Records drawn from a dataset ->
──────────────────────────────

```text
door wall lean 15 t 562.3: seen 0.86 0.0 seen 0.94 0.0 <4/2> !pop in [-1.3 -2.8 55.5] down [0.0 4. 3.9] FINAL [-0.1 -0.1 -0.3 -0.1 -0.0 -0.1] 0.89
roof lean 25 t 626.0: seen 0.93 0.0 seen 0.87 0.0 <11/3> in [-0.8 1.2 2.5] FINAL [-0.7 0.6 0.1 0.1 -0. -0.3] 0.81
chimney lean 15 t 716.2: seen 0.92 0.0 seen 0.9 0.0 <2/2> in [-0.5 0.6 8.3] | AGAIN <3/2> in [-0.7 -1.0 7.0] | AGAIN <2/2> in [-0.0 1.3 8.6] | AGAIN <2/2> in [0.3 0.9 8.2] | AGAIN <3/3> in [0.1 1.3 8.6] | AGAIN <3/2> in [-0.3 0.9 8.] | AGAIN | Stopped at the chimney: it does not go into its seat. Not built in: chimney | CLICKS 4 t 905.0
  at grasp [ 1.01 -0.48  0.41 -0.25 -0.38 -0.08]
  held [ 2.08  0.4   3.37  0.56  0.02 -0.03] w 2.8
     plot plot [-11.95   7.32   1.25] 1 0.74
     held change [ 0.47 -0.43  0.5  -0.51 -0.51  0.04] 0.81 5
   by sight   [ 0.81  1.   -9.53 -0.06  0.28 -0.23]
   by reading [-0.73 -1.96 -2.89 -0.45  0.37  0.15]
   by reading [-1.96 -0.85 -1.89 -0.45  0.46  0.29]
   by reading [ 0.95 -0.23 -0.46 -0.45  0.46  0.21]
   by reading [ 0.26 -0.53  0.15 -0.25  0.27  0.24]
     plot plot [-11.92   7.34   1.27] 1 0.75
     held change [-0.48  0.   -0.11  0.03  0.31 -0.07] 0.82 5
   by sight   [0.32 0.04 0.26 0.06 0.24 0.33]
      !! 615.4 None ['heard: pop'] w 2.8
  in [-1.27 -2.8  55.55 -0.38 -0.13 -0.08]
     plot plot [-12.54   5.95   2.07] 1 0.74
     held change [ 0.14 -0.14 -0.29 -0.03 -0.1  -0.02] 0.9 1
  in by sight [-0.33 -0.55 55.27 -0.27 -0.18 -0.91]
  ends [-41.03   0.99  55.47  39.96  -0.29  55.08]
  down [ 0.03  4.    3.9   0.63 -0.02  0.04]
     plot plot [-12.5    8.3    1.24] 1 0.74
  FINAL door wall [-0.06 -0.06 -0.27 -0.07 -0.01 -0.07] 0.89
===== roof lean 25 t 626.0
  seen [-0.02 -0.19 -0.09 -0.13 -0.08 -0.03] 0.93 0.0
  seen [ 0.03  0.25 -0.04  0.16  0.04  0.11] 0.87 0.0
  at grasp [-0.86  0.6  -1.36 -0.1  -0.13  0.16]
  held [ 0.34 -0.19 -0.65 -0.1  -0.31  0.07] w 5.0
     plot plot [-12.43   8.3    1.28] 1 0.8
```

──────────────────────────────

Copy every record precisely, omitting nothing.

```text
door wall lean 15 t 562.3: seen 0.86 0.0 seen 0.94 0.0 <4/2> !pop in [-1.3 -2.8 55.5] down [0.0 4. 3.9] FINAL [-0.1 -0.1 -0.3 -0.1 -0.0 -0.1] 0.89
roof lean 25 t 626.0: seen 0.93 0.0 seen 0.87 0.0 <11/3> in [-0.8 1.2 2.5] FINAL [-0.7 0.6 0.1 0.1 -0. -0.3] 0.81
chimney lean 15 t 716.2: seen 0.92 0.0 seen 0.9 0.0 <2/2> in [-0.5 0.6 8.3] | AGAIN <3/2> in [-0.7 -1.0 7.0] | AGAIN <2/2> in [-0.0 1.3 8.6] | AGAIN <2/2> in [0.3 0.9 8.2] | AGAIN <3/3> in [0.1 1.3 8.6] | AGAIN <3/2> in [-0.3 0.9 8.] | AGAIN | Stopped at the chimney: it does not go into its seat. Not built in: chimney | CLICKS 4 t 905.0
  at grasp [ 1.01 -0.48  0.41 -0.25 -0.38 -0.08]
  held [ 2.08  0.4   3.37  0.56  0.02 -0.03] w 2.8
     plot plot [-11.95   7.32   1.25] 1 0.74
     held change [ 0.47 -0.43  0.5  -0.51 -0.51  0.04] 0.81 5
   by sight   [ 0.81  1.   -9.53 -0.06  0.28 -0.23]
   by reading [-0.73 -1.96 -2.89 -0.45  0.37  0.15]
   by reading [-1.96 -0.85 -1.89 -0.45  0.46  0.29]
   by reading [ 0.95 -0.23 -0.46 -0.45  0.46  0.21]
   by reading [ 0.26 -0.53  0.15 -0.25  0.27  0.24]
     plot plot [-11.92   7.34   1.27] 1 0.75
     held change [-0.48  0.   -0.11  0.03  0.31 -0.07] 0.82 5
   by sight   [0.32 0.04 0.26 0.06 0.24 0.33]
      !! 615.4 None ['heard: pop'] w 2.8
  in [-1.27 -2.8  55.55 -0.38 -0.13 -0.08]
     plot plot [-12.54   5.95   2.07] 1 0.74
     held change [ 0.14 -0.14 -0.29 -0.03 -0.1  -0.02] 0.9 1
  in by sight [-0.33 -0.55 55.27 -0.27 -0.18 -0.91]
  ends [-41.03   0.99  55.47  39.96  -0.29  55.08]
  down [ 0.03  4.    3.9   0.63 -0.02  0.04]
     plot plot [-12.5    8.3    1.24] 1 0.74
  FINAL door wall [-0.06 -0.06 -0.27 -0.07 -0.01 -0.07] 0.89
===== roof lean 25 t 626.0
  seen [-0.02 -0.19 -0.09 -0.13 -0.08 -0.03] 0.93 0.0
  seen [ 0.03  0.25 -0.04  0.16  0.04  0.11] 0.87 0.0
  at grasp [-0.86  0.6  -1.36 -0.1  -0.13  0.16]
  held [ 0.34 -0.19 -0.65 -0.1  -0.31  0.07] w 5.0
     plot plot [-12.43   8.3    1.28] 1 0.8
```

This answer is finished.